Field of Science

Explosive Morals: War Profiteer

jim mitchell
Image from The Hurt Locker.
Jim Mitchell is a war profiteer.  He is the head of London based ATSC which sells, basically, dowsing rods for finding explosives.  The Iraqi government is spending millions to purchase the devices for use at military checkpoints.  The devices really are quite magical, from the New York Times:
ATSC’s promotional material claims that its device can find guns, ammunition, drugs, truffles, human bodies and even contraband ivory at distances up to a kilometer, underground, through walls, underwater or even from airplanes three miles high. The device works on “electrostatic magnetic ion attraction,” ATSC says.
I am incensed by this electrostatic magnetic ion attraction device's outrageously unrealistic claims.  I would go into the physics of magnetic ions, but if you have ever used an Ouija board you understand already.  The real forces at work here are sociological, variable reinforcement conditioning is a powerful way to shape behavior; it is the reason that baseball players have absurd rituals before games and why even apparently logical people have illogical superstitions.  In this case if the device doesn't work it is explained as user error and when it does work it is the life saver.  In reality Iraqi soldiers are simply relying on their intuition to perceive threats.  Studies show the device performs no better than random chance.  People are dieing and we can do better.  Let's get the word out about this situation.  The people profiting from this need to get what is coming to them.  I have a feeling there will be blood before the dust settles. More from the article:
Despite major bombings that have rattled the nation, and fears of rising violence as American troops withdraw, Iraq’s security forces have been relying on a device to detect bombs and weapons that the United States military and technical experts say is useless.

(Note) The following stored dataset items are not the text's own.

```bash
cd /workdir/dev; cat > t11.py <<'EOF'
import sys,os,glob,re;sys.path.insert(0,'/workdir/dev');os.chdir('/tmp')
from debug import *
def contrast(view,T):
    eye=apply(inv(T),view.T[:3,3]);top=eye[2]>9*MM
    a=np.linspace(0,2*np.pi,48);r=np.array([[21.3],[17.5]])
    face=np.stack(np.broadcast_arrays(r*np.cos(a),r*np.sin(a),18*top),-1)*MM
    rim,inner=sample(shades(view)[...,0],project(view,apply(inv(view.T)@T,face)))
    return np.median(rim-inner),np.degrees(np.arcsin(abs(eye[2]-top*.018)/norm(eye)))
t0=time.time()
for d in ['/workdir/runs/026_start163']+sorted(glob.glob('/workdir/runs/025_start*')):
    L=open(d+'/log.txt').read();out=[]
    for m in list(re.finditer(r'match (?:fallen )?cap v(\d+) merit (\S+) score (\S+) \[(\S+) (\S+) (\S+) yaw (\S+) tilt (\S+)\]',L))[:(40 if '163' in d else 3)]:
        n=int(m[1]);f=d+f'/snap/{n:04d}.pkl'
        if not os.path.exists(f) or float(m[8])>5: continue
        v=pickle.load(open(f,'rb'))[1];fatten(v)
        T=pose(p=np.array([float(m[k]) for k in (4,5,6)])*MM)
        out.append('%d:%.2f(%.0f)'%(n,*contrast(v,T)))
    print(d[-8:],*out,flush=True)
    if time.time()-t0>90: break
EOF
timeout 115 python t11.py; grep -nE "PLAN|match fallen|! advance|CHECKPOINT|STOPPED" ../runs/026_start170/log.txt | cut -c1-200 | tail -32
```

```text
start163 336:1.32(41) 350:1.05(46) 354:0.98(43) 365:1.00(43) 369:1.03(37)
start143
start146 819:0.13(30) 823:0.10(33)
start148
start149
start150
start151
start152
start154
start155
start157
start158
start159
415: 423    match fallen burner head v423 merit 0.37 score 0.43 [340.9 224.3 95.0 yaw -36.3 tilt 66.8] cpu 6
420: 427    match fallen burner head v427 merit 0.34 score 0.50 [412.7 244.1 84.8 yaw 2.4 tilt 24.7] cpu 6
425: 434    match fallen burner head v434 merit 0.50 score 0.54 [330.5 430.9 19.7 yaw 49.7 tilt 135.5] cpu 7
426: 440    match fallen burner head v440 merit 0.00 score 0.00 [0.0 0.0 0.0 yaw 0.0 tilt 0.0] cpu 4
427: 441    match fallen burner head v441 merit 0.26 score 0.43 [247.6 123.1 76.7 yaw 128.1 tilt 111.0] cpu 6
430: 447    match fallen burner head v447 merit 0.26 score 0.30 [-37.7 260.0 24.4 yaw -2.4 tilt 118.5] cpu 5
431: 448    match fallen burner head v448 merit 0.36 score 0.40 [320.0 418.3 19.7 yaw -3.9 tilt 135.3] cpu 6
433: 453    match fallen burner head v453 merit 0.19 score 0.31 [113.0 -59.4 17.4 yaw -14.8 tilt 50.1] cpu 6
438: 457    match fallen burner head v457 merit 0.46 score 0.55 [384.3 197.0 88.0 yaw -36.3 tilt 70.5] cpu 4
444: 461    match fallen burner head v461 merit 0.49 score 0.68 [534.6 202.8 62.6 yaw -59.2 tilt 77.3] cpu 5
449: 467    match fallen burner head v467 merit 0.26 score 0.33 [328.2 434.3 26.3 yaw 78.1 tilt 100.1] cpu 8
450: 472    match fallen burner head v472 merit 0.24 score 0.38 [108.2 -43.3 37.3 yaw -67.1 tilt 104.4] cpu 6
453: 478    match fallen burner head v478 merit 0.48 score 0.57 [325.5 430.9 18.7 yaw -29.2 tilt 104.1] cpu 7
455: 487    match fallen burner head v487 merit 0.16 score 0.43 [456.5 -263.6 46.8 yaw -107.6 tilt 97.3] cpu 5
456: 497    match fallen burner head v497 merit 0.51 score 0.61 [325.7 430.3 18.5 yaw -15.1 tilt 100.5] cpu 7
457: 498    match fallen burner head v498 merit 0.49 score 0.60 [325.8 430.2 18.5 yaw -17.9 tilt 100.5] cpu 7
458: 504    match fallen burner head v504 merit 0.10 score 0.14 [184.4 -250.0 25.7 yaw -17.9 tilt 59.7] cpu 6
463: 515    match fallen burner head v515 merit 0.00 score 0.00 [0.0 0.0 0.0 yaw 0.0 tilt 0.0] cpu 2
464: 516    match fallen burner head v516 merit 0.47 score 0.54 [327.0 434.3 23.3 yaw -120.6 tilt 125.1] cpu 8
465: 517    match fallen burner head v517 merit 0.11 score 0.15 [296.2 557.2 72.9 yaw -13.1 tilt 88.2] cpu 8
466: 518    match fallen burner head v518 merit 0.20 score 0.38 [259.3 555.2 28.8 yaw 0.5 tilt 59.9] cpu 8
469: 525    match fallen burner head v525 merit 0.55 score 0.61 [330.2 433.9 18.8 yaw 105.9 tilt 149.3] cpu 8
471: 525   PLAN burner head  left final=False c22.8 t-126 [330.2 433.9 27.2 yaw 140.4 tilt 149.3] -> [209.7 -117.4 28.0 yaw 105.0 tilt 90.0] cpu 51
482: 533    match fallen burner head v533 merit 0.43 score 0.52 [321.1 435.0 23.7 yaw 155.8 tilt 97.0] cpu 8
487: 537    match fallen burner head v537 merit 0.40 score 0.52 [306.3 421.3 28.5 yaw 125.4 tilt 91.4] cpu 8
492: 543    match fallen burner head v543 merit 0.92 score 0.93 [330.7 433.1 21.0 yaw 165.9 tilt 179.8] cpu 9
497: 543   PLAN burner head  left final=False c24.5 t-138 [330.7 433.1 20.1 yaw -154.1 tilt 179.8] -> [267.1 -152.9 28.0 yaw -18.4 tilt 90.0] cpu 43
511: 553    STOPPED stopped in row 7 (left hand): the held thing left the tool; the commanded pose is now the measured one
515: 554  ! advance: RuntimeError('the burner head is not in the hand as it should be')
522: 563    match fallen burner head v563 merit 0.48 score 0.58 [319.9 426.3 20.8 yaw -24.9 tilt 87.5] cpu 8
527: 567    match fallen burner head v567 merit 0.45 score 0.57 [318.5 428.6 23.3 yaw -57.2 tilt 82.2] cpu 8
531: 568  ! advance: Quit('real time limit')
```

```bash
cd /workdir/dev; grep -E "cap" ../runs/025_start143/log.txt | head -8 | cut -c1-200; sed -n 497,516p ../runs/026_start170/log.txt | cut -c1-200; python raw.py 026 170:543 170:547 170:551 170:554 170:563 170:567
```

The sensor device, known as the ADE 651, from $16,500 to $60,000 each. Iraq has bought more than 1,500 of the devices.
The small hand-held wand, with a telescopic antenna on a swivel, is being used at hundreds of checkpoints in Iraq. But the device works “on the same principle as a Ouija board” — the power of suggestion — said a retired United States Air Force officer, Lt. Col. Hal Bidlack, who described the wand as nothing more than an explosives divining rod.

Still, the Iraqi government has purchased more than 1,500 of the devices, known as the ADE 651, at costs from $16,500 to $60,000 each. Nearly every police checkpoint, and many Iraqi military checkpoints, have one of the devices, which are now normally used in place of physical inspections of vehicles.

With violence dropping in the past two years, Prime Minister Nuri Kamal al-Maliki has taken down blast walls along dozens of streets, and he contends that Iraqis will safeguard the nation as American troops leave.

But the recent bombings of government buildings here have underscored how precarious Iraq remains, especially with the coming parliamentary elections and the violence expected to accompany them.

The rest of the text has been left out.